Director: Mike Newell
Writer: Boaz Yakin, Doug Miro
Certificate: 12
Running time: 116 minutes
Studio: Walt Disney Studios Home Entertainment
No of discs: 1
Region: 2
Price: From £12.93-£16.79
Release Date: September 13 2010
Starring: Jake Gyllenhaal, Gemma Arterton, Ben Kingsley, Alfred Molina, Steve Toussaint, Tobu Kebbell
Doe-eyed Gyllenhaal once type-cast as the “sensitive type” attempts to re-brand himself through action flick Prince of Persia, based on the legendary computer game.
A brotherly power struggle underpins the plot as adopted Prince Dastan (Jake Gyllenhaal) finds himself defending his honour after being accused of murdering his father with a poisoned robe. Dastan discovers his reputation isn’t the only thing that needs protecting when he meets wronged Princess Tamina (Gemma Arterton) and her unusual sword.
Despite Gyllenhaal’s well-documented pre-Prince body pumping, the ridiculously gruff voices of Gyllenhaal’s chivalrous brothers make him sound almost effeminate and his delivery of terrible eye-rolling gags falls flat.
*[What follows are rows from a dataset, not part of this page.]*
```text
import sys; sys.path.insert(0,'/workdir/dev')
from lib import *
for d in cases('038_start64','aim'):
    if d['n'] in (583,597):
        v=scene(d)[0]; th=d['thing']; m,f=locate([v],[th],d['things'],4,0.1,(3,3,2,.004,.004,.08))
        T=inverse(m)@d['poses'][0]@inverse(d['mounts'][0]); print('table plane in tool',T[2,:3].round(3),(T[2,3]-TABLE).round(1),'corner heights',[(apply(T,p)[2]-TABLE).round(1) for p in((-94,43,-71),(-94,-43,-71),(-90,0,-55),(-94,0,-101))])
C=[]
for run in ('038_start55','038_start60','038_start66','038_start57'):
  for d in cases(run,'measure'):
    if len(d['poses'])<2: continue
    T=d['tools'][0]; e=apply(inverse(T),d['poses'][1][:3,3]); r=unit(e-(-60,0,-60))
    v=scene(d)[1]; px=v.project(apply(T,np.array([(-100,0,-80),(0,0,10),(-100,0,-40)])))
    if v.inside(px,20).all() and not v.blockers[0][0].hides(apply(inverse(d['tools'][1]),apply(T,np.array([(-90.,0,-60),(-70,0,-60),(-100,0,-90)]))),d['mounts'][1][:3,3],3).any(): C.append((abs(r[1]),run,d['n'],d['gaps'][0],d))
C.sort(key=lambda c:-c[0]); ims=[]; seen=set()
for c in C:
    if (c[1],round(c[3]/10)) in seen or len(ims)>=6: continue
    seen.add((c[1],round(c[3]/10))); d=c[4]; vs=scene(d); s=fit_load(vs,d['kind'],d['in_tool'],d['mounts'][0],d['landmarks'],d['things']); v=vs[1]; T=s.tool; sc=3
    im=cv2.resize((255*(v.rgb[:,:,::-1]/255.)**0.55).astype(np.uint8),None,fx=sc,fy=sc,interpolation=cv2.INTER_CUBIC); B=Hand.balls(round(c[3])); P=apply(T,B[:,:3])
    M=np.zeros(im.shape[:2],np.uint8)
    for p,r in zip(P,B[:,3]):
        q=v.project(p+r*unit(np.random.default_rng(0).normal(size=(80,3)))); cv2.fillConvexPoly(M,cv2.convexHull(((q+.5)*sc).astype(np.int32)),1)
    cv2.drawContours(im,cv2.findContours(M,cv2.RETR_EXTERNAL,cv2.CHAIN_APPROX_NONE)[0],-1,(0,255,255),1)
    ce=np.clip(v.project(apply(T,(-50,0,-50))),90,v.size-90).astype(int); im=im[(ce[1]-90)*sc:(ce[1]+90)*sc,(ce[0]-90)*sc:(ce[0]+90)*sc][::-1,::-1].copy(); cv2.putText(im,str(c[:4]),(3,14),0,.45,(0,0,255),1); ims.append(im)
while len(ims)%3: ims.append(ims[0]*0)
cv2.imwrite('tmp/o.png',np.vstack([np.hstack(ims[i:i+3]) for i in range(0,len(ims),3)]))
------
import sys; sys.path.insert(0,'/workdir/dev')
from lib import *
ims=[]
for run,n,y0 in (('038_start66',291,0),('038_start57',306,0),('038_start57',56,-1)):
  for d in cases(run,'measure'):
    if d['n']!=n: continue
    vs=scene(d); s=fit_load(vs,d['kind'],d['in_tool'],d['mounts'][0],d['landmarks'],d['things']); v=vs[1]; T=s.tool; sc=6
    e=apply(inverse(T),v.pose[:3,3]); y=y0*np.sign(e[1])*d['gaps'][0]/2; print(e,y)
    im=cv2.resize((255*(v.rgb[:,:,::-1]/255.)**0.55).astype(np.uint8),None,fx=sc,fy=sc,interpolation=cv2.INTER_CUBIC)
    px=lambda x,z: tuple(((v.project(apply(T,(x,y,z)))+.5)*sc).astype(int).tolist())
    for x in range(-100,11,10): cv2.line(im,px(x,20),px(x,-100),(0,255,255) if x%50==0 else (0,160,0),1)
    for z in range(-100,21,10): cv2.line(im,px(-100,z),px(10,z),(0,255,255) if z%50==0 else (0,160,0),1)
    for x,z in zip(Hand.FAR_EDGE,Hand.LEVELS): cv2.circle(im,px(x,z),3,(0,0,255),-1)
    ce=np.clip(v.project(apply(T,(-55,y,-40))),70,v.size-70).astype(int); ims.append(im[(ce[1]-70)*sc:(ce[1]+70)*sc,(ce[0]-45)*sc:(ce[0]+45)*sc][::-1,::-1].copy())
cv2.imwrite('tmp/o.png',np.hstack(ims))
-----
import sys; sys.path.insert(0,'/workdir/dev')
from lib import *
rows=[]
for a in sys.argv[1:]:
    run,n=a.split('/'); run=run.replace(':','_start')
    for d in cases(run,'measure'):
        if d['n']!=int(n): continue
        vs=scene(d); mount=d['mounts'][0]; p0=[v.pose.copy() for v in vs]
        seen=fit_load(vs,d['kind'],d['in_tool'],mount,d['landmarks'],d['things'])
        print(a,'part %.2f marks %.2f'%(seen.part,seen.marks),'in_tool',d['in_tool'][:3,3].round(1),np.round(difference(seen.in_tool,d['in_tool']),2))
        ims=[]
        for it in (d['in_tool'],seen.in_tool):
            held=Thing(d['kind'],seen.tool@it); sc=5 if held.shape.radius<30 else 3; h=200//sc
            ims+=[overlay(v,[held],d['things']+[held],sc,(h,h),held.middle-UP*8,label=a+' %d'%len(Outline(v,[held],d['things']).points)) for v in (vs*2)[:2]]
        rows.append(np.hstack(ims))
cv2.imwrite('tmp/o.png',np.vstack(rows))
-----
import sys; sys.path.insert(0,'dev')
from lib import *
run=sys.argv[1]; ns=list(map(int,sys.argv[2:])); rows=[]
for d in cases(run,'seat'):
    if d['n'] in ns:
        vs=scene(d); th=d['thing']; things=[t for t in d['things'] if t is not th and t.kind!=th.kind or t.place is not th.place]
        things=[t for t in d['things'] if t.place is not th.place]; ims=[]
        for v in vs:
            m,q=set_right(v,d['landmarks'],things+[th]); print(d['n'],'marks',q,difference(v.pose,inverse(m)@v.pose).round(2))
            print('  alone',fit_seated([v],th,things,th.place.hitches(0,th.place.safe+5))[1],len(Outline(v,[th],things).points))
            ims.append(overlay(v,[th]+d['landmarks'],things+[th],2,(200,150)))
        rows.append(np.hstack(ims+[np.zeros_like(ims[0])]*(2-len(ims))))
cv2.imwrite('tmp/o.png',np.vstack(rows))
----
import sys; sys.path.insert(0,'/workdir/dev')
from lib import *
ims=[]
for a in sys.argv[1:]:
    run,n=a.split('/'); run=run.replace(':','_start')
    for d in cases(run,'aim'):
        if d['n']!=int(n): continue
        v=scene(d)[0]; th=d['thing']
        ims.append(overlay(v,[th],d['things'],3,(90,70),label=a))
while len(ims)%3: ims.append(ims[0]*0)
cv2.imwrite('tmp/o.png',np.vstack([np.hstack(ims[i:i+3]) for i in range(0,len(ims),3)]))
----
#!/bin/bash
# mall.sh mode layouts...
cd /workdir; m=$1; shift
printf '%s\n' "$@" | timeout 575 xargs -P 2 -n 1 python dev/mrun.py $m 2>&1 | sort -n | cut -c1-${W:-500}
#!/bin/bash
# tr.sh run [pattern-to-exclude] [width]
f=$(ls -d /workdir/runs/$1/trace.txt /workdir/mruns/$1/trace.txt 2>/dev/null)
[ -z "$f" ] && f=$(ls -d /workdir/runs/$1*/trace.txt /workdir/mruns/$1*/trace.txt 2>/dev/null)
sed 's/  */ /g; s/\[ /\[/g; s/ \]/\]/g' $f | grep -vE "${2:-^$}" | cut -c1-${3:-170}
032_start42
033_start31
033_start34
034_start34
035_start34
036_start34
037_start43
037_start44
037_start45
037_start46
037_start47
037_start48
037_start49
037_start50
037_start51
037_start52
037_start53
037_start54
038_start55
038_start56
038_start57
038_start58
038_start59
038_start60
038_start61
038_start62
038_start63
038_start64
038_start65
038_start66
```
His on-screen relationship with growing love-interest Tamina at least has an Indiana Jones style charm about it.
As always Ben Kingsley shines as the scheming growling villain, Nizam, but it is Alfred Molina’s appearance as Sheik Amar in the Valley of the Slaves that sticks. Playing a self-described “slightly dishonourable entrepreneur”, Amar’s creation of the terrifying Valley of Slaves myth in order to create a tax-free area with black-market ostrich racing every Tuesday and Thursday is ingenious. His devotion to the ostriches, describing them as having suicidal tendencies and how he has “to watch [his favourite] night and day to make sure that she doesn’t do anything stupid” is both endearing and comical.
Full of lots of roof-top running and leaping like the original computer game and slowed-down action shots of a nimble footed beefed-up Gyllenhaal drawing swords, Prince of Persia enjoyably fulfils everything you’d expect of a high adrenaline big budget action film – cliched lines like “you know what they say about men with big swords”, melodrama (“If the glass shatters, the world dies with it”), comical farcical villain-hero scenarios (“Next time…”) and romance (“It is said some lives are linked across time connected by an ancient calling”).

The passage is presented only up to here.